Бедная Е.И. мне сегодня жаловалась, что всю свою жизнь мечтала иметь огромный письменный стол, принадлежащий только ей. В Петрограде был куплен стол — его взял Н.К., еще один, красного дерева, — дети забрали. «А я, — говорит, — работала, читала и писала в одном кресле».

Забавный случай рассказал Н.К. про известного парижского антиквара Зельмайера. Он заказал одному художнику копию с Рембрандта за 250 франков. Потом велел ему подписать своим именем и дал ему еще 500 франков. Затем отправил эту картину в Америку, но перед этим написал на себя донос, что Зельмайер отправляет в Америку старую картину Рембрандта, но под другой подписью, и послал донос в таможню. Там картину задержали, пишут ему и назначают большой штраф. Зельмайер клянется, что картина не Рембрандта, а вот того художника. Таможня ему говорит: «Нет, картина [подлинная] — настоящий Рембрандт». Заставили заплатить огромный штраф и дали удостоверение. А в Америке он ее продал за громадную сумму.

Массу подробностей из своего детства рассказала мне Е.И. после ужина, когда мы сидели на веранде.

Мать начала ее вывозить в свет на балы с самого раннего возраста, чуть ли не с семи лет.
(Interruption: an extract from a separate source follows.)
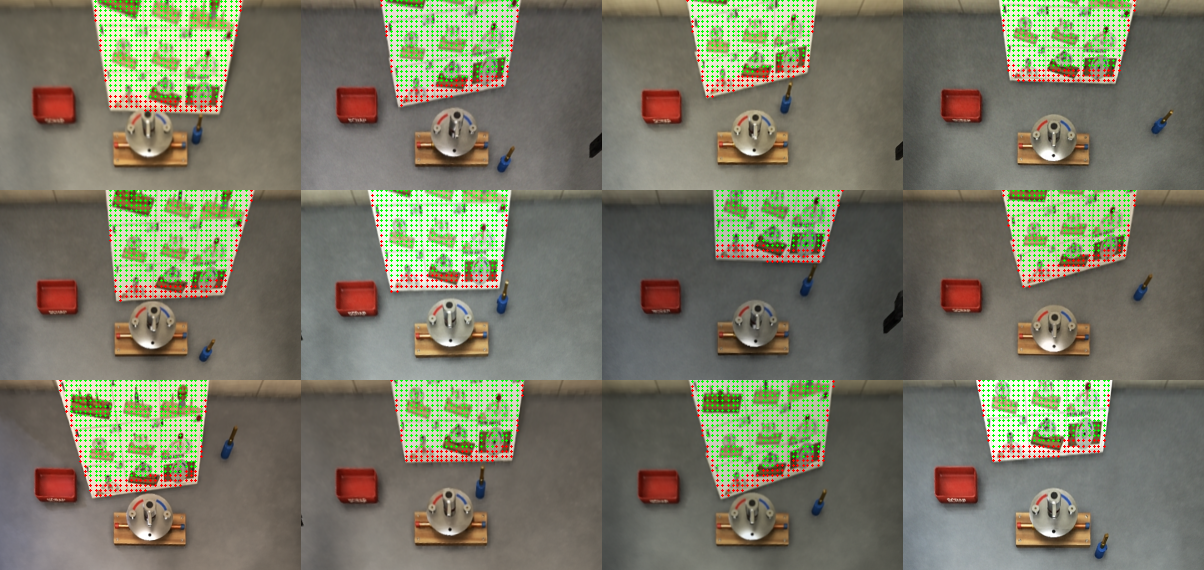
Она ее повсюду брала с собой. В тринадцать лет Е.И. раз высчитала, что за декабрь и январь была на тридцати двух балах, и ей все это было ужасно противно. Балы оканчивались к шести или семи часам утра, она ложилась спать на пару часов, а потом надо было идти в гимназию, где она изучала все предметы, кроме танцев, рисования и рукоделия (была от них освобождена, ибо просто не имела сил). Вообще Е.И. с детства страдала малокровием и нервами, и это у нее до того обострилось, что, когда она была барышней, ее повезли за границу лечить душами Шарко от острого малокровия и нервного состояния.

С семнадцати лет она начала увлекаться музыкой, а мать ее все настаивала, чтобы она ходила на балы, и у них происходили ужасные драмы. Бывало, мать, которая чудно ее одевала, приготовит для нее туалет, а Е.И. в душе знает, что на бал она не поедет, и вот за пару часов до бала она говорит: «Мама, а я на бал не поеду». Мать начинала сердиться, а однажды даже набросилась на нее в гневе с кулаками, и бедной Е.И. пришлось спасаться под роялем.

Когда Е.И. стала невестой Н.К., она и мать жили с ее тетей (это было уже после смерти отца). Бедный Н.К., когда ездил к ним, чтобы никого не обидеть, всем кузинам и тетушкам привозил конфеты, коробок десять, так что приезжал к ним, бывало, весь нагруженный. Барышней Е.И. была поразительно хороша: тоненькая, стройная — считалась красавицей. За ней многие ухаживали, и много людей любили ее всю жизнь.

Когда ей было около тринадцати лет, она приехала погостить к своей тете. А было это под Ивана Купалу. Тут ей тетя говорит: «Вот тебе и приснится твой будущий муж». Е.И. приснился следующий сон: будто она в громадной пустой церкви, стоит на коленях в подвенечном платье перед иконой Божией Матери, а за ней в темноте стоит мужчина. Она видит только его профиль: гладкие черные откинутые со лба волосы, громадные глаза, а вся остальная фигура — в тумане. И вот он ей говорит: «Помолись, моя дорогая». Она только позже узнала в нем М.М. А этой зимой Он им сказал на сеансе: «И тогда узнала Мой профиль, когда приходил к тебе».

Вечером у нас был общий сеанс. Потом Юрий пи­сал автоматически и получил дивные послания по-английски, а Н.К. — по-русски.